Repare que agora a pergunta nem precisa estar limitada a modelos.
Às vezes a resposta é um script.
Às vezes é uma busca.
Às vezes é um modelo leve.
E, quando o custo de errar é alto, pode ser um modelo mais forte.
7. Meça custo por tarefa concluída, não apenas tokens
Depois de tudo isso, chegamos à métrica que considero mais importante:
custo total da execução
────────────────────────
tarefa concluída corretamente
Toda otimização de custo precisa preservar o resultado.
Se você reduz a quantidade de geração, mas o agente passa a errar duas vezes mais, provavelmente não economizou.
Se troca para um modelo mais barato, mas precisa de três rodadas adicionais, talvez não tenha economizado.
Se adiciona uma Rule que aumenta um pouco o contexto de todas as chamadas, mas elimina um erro recorrente que gerava horas de retrabalho, provavelmente economizou.
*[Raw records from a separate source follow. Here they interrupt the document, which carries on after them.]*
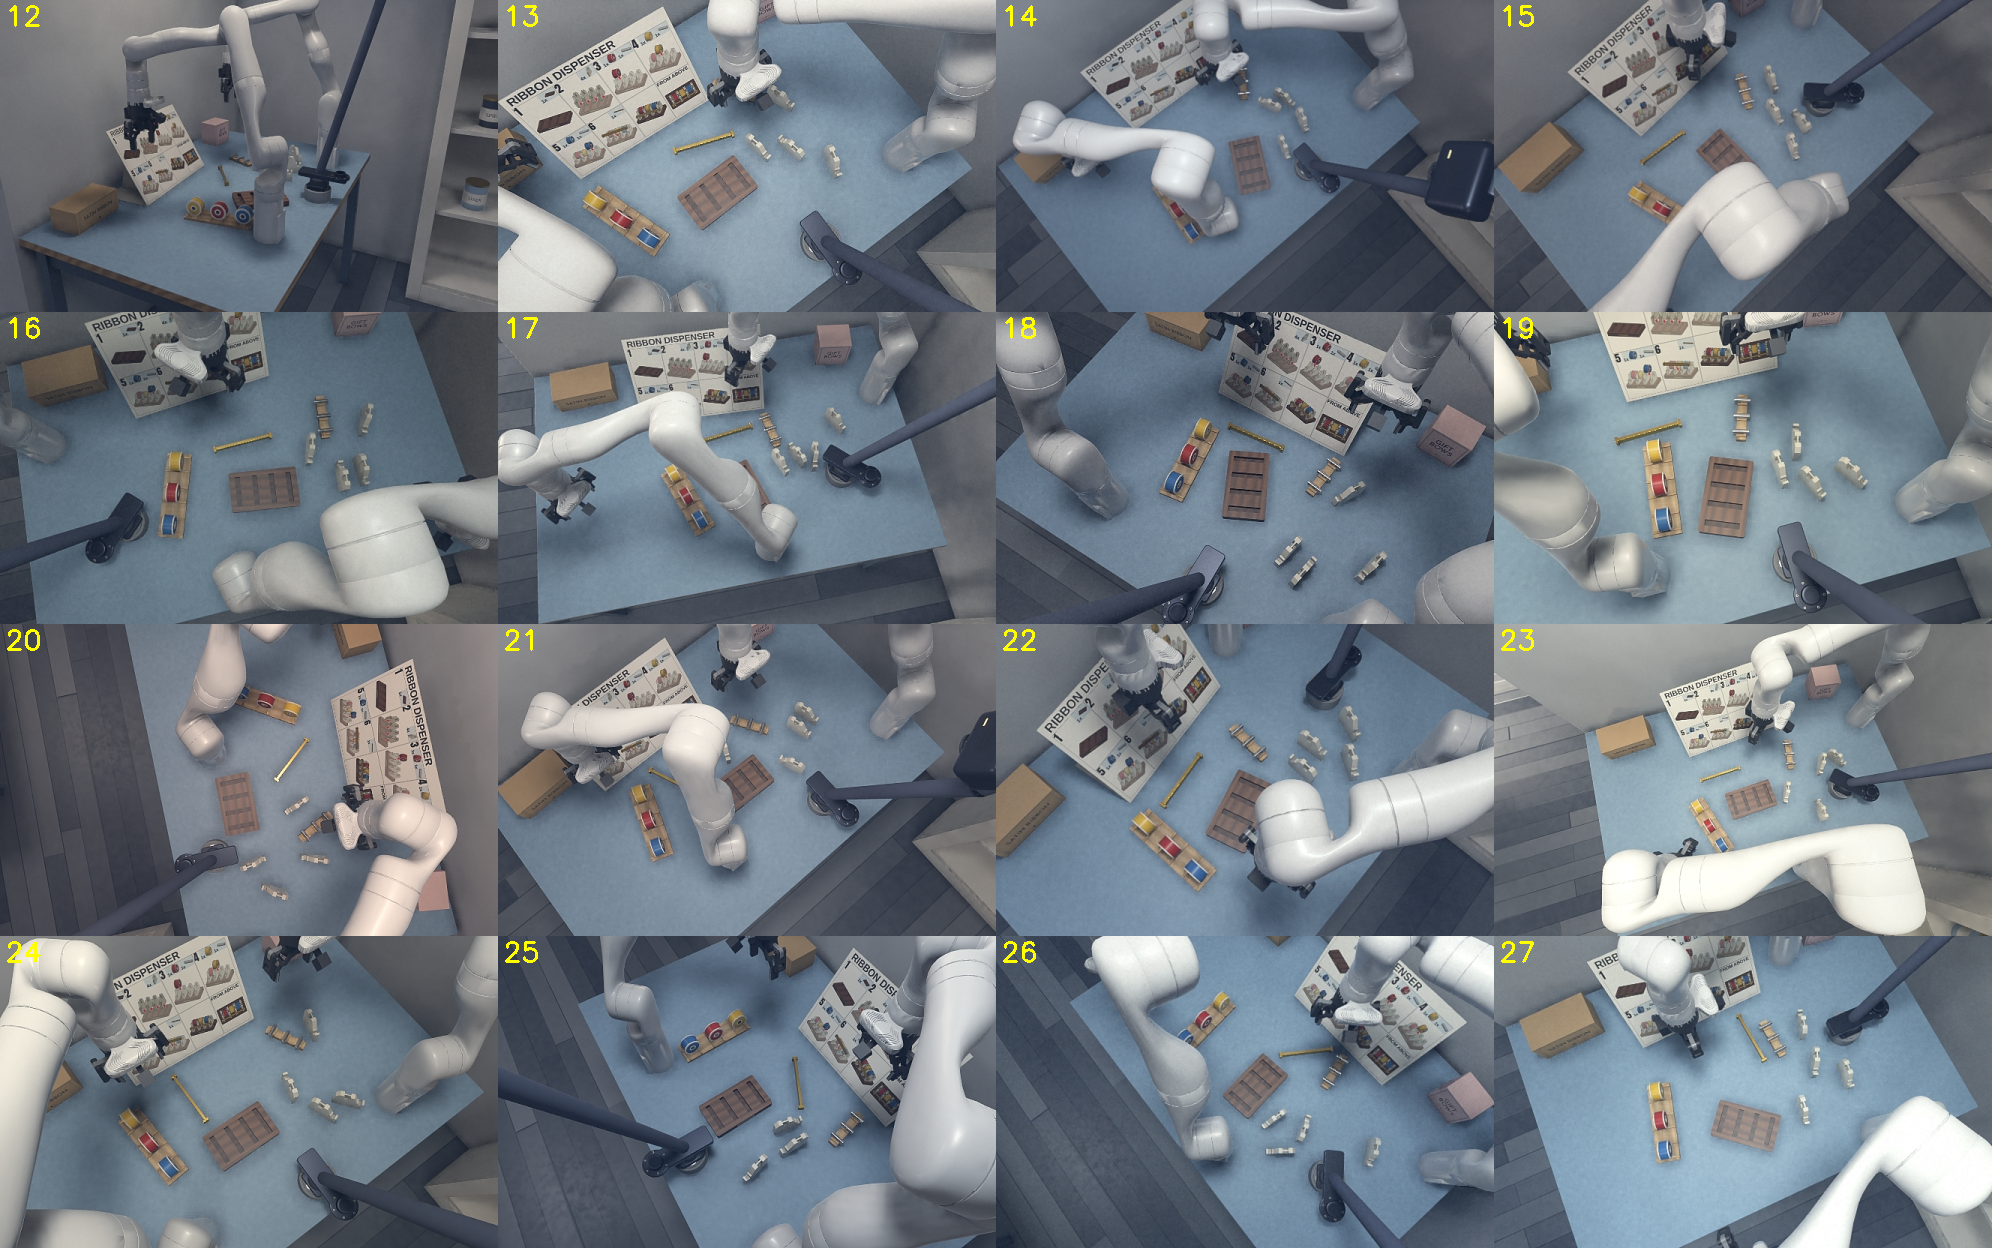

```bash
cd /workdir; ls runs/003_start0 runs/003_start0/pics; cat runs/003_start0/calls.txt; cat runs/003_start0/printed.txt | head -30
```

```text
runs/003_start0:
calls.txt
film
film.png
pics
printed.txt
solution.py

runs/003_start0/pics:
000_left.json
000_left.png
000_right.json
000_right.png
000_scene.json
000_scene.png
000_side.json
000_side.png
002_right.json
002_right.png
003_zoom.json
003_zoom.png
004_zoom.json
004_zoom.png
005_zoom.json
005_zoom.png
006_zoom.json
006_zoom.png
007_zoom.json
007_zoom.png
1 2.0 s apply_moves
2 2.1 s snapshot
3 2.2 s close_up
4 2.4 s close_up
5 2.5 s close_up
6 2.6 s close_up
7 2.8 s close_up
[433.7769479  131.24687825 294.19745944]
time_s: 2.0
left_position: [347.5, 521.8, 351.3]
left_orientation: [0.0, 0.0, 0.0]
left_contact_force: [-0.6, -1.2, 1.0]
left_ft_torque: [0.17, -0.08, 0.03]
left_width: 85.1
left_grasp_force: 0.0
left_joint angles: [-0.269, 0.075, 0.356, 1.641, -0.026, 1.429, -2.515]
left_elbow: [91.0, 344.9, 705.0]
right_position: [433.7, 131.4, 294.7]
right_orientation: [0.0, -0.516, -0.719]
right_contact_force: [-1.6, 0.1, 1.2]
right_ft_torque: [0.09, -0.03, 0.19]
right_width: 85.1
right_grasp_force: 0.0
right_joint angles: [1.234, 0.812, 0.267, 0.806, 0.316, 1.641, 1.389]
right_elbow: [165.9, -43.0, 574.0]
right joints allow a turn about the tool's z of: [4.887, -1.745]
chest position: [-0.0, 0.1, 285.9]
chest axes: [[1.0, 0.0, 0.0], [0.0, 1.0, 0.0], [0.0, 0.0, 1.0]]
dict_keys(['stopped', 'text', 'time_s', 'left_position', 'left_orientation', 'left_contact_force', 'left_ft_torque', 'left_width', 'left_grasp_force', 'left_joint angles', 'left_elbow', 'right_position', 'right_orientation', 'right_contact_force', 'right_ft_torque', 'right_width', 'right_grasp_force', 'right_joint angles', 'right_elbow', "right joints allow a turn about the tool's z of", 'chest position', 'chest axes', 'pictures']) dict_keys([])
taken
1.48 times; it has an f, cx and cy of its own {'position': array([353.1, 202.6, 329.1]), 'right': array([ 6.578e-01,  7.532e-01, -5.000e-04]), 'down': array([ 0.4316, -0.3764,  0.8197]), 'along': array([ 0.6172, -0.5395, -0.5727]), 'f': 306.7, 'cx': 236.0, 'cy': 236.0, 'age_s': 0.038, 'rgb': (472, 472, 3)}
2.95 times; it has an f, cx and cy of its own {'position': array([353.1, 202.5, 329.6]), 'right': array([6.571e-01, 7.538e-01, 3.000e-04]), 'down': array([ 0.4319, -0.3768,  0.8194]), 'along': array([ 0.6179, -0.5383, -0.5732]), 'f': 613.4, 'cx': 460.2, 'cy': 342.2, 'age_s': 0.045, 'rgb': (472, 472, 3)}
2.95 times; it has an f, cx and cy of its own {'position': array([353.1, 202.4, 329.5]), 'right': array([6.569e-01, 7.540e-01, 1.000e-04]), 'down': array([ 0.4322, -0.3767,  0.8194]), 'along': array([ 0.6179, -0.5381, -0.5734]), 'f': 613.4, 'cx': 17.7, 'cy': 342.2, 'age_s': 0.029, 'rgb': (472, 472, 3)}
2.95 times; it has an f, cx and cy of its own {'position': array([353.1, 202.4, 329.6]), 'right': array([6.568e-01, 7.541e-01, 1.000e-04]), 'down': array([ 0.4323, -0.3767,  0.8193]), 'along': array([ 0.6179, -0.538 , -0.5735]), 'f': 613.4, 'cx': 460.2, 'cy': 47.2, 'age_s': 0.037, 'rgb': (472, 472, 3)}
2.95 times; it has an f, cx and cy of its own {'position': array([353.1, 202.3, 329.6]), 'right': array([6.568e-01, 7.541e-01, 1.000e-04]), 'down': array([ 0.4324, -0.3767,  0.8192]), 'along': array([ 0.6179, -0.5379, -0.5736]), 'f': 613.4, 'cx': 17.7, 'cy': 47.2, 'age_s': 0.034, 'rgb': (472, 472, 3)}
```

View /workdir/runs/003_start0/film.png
É por isso que gosto de pensar no custo de agentes como um problema de sistema, não como um problema de contagem de tokens.
Contexto ruim gera raciocínio ruim. Raciocínio ruim gera implementação ruim. Implementação ruim gera mais ferramentas, mais testes, mais mensagens e mais rodadas de processamento.
O custo se propaga.
Da mesma forma, uma boa decisão no início pode eliminar uma cadeia inteira de trabalho depois.
No fim, isso é engenharia de agentes
Otimizar o custo de um agente não é uma competição para ver quem usa menos tokens. É projetar melhor todo o sistema ao redor do modelo.
O contexto é uma parte disso, mas não é a única. Rules, Skills, ferramentas, scripts, estratégias de busca, escolha de modelos e a forma como cada etapa do fluxo é executada também fazem parte do harness que determina como o agente trabalha.
As sete estratégias deste post apontam para a mesma direção: reutilizar o que é estável, controlar o que entra no contexto, buscar informação de forma seletiva, carregar conhecimento apenas quando necessário, reduzir geração sem valor, delegar cada etapa ao recurso mais adequado e medir tudo pelo custo de chegar a uma solução correta.
No fim, não adianta ter o melhor modelo se o sistema ao redor dele faz com que ele leia contexto desnecessário, use a ferramenta errada, carregue instruções irrelevantes ou desperdice raciocínio em tarefas que poderiam ser resolvidas de forma mais simples.
O painel de uso continua sendo um ótimo termômetro.
Mas o número que realmente importa é:
Quanto custou para chegar a uma resposta correta?
A lógica é simples:
Não otimize tokens isolados. Otimize o sistema que leva o agente até a solução.